Es machte Spaß. gemeinsam mit den Jugendlichen ferne Länder zu besuchen, einen Hauch vergangener Epoche mitzuerleben. Wir reisen zu wirklich interessanten Schauplätzen: beispielsweise sollen Caleb und seine Partnerin eine wertvolle Vase auf der Weltausstellung Expo 1967 in Montreal (Kanada) stehlen. An anderer Stelle transportiert die moderne Zeitreisevorrichtung die beiden nach Frankreich ins 19. Jahrhundert, um sich dort die erste Fotografie der Welt unter den Nagel zu reißen. Fairerweise muss ich zugeben, dass die Reisen an sich sehr kurz sind, sprich das Team hat wirklich nur Minuten Zeit, um seinen Catch durchzuführen und die Mission zu einem gelungenen Abschluss zu bringen.
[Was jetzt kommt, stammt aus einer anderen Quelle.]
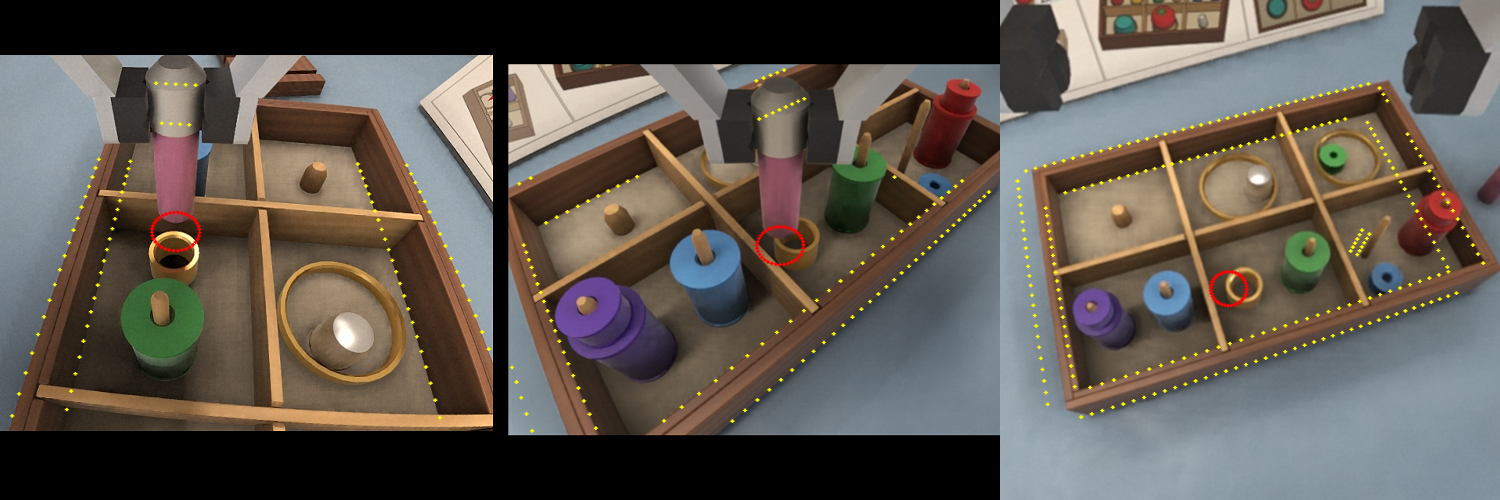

Da bleibt keine Zeit für Sightseeing oder Bewundern der Landschaft. Dies dachte sich wohl auch der Autor und hielt sich mit ausufernden Kulissenbeschreibungen zurück. Bei allem Verständnis dafür, aber auch in der Kürze sollte die Würze liegen und hier büßte die Handlung Flair ein.

Komm mit mir auf die dunkle Seite…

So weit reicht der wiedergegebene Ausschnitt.